埃及人相信,每个人都是由身体和精神两个部分组成。除了身体,每个人都有一个影子、一个人格或灵魂,一个生命力和一个名字。他们认为,思想和情感的来源不是大脑而是心灵,人死亡之后精神部分从身体里释放出来可以随意移动,但他们需要身体(或替代品,如雕像)作为一个永久的家。释放灵魂的最终目的是成为“受福的逝者”。
Fine ceramics and high technology ofglass
Even before the Old Kingdom, the ancient Egyptians had developed a glassy material known as faience, which they treated as a type of artificial semi-precious stone. Faience is a non-clay ceramic made of silica, small amounts of lime and soda, and a colorant, typically copper. The material was used to make beads, tiles, figurines, and small wares. By a related technique, the ancient Egyptians produced a pigment known as Egyptian Blue, also called blue frit, which is produced by fusing silica, copper, lime, and an alkali such as natron. The product can be ground up and used as a pigment.
The ancient Egyptians could fabricate a wide variety of objects from glass with great skill, but it is not clear whether they developed the process independently. It is also unclear whether they made their own raw glass or merely imported pre-made ingots, which they melted and finished.
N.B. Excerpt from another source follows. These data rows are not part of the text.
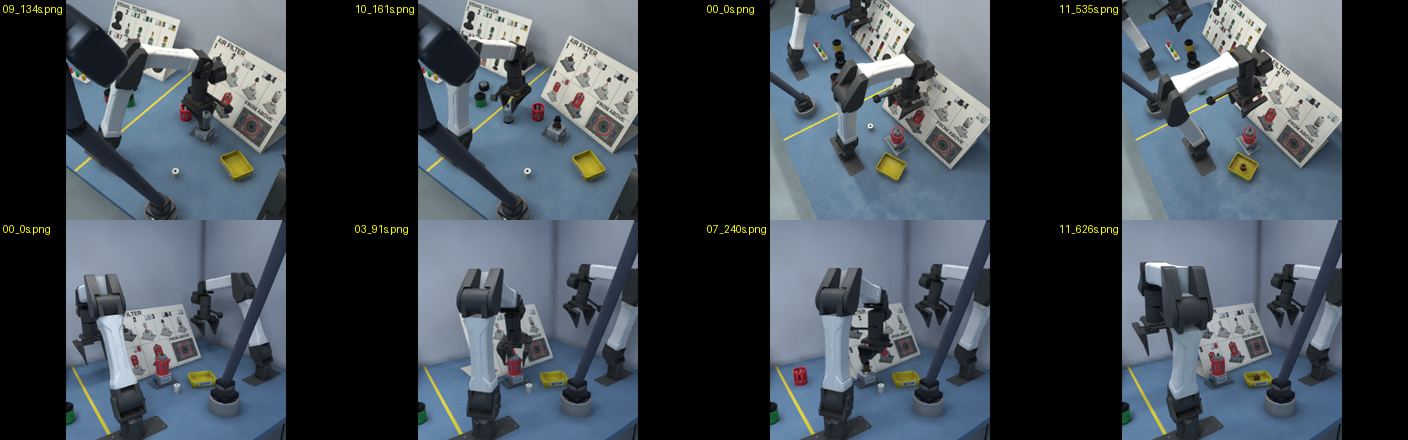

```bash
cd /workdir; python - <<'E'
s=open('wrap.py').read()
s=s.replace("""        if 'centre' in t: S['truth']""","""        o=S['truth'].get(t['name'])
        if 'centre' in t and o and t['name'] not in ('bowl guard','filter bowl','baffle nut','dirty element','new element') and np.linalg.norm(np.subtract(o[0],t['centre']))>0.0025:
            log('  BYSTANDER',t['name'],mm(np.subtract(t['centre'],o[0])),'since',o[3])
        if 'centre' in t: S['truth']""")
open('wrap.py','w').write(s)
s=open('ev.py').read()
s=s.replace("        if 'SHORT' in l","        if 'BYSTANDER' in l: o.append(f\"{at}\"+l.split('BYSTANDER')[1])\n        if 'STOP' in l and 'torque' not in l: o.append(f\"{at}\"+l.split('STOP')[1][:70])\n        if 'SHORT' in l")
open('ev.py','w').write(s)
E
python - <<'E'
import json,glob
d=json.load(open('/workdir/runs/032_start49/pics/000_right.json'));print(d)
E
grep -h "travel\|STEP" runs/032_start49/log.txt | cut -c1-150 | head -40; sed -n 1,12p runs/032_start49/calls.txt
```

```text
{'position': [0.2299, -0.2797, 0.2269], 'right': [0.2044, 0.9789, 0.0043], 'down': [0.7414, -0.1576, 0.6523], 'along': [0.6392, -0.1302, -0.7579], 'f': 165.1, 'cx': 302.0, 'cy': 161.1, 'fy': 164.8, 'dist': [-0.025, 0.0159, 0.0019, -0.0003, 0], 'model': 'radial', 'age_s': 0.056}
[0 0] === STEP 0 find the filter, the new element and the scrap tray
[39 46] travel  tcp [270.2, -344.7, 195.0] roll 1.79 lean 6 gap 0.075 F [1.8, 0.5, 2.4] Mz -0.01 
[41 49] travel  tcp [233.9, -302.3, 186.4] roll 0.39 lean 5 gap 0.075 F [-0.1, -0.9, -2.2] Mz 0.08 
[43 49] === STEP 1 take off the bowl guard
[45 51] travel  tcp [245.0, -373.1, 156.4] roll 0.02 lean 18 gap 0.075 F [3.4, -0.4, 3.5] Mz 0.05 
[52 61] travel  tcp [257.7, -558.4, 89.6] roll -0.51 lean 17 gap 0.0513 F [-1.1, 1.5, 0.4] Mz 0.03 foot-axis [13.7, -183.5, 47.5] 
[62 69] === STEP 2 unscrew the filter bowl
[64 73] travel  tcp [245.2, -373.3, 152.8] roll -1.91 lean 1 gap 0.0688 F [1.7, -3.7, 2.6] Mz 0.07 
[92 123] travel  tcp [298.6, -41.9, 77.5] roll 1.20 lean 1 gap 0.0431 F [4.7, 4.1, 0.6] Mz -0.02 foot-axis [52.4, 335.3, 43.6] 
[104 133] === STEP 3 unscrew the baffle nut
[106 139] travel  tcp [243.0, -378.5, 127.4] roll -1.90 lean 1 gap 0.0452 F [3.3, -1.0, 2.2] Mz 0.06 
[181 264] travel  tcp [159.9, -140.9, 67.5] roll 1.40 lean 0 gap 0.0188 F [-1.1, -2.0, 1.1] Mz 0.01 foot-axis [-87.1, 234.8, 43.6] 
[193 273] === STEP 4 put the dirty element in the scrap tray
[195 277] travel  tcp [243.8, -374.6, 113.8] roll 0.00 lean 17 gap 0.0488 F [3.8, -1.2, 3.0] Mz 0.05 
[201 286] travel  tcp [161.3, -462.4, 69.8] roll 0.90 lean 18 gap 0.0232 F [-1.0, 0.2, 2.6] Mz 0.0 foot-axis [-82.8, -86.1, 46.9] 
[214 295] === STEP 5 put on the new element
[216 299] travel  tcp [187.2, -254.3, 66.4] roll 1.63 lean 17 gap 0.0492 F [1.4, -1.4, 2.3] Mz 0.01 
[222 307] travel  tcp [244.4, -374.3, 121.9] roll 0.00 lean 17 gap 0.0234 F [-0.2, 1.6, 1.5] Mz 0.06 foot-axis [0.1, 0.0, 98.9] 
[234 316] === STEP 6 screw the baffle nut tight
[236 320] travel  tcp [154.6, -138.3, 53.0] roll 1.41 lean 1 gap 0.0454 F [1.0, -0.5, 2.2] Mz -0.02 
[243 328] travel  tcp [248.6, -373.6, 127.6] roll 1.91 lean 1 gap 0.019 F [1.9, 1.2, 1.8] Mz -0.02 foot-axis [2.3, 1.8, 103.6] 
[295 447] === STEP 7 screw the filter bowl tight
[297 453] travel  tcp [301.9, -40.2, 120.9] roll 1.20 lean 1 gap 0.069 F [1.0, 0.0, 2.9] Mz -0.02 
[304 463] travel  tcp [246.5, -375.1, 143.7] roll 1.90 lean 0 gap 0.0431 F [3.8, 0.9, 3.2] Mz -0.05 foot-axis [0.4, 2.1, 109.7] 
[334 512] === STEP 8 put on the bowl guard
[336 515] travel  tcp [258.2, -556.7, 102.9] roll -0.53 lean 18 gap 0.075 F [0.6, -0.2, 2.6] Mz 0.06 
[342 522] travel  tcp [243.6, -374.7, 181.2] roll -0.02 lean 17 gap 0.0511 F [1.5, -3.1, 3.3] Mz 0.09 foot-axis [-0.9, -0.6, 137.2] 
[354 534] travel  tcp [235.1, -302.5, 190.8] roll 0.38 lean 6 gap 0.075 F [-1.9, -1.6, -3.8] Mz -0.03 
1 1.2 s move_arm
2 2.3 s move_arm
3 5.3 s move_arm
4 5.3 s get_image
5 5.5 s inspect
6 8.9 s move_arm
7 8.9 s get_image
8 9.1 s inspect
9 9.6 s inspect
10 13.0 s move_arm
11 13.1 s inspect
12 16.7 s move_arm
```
However, they did have technical expertise in making objects, as well as adding trace elements to control the color of the finished glass. A range of colors could be produced, including yellow, red, green, blue, purple, and white, and the glass could be made either transparent or opaque.
精美的陶瓷和高超的玻璃技术
甚至在旧王国时期之前,古埃及人已经开发出了一种玻璃材料,它们被称为彩陶,被人们视为一种人造的半宝石。彩陶是由硅石、少量石灰和纯碱混制,通常是用铜的着色剂制成的非黏土,这种材料被用来制造玻璃粉、瓷砖、雕像和小商品。通过相关技术,古埃及人制作出来一种被称为埃及蓝的颜料,又称蓝玻璃,这是将硅、铜、石灰和碱融合生产而成的,该产品可磨碎用作颜料。
古埃及人具有高超的技术,可以用玻璃制造出各种各样的物体,但目前尚不清楚他们当时的制作过程是不是独立的,也不知道他们自己的毛坯玻璃是制造的还是进口的预制锭,他们只是融化成品而已。然而,他们有着专业的制造技术,还懂得加入微量元素控制玻璃成品的色彩,从而生产出包括黄、红、绿、蓝、紫、白等一系列颜色的玻璃制品,这些玻璃可以制成透明的,也可以制成不透明的。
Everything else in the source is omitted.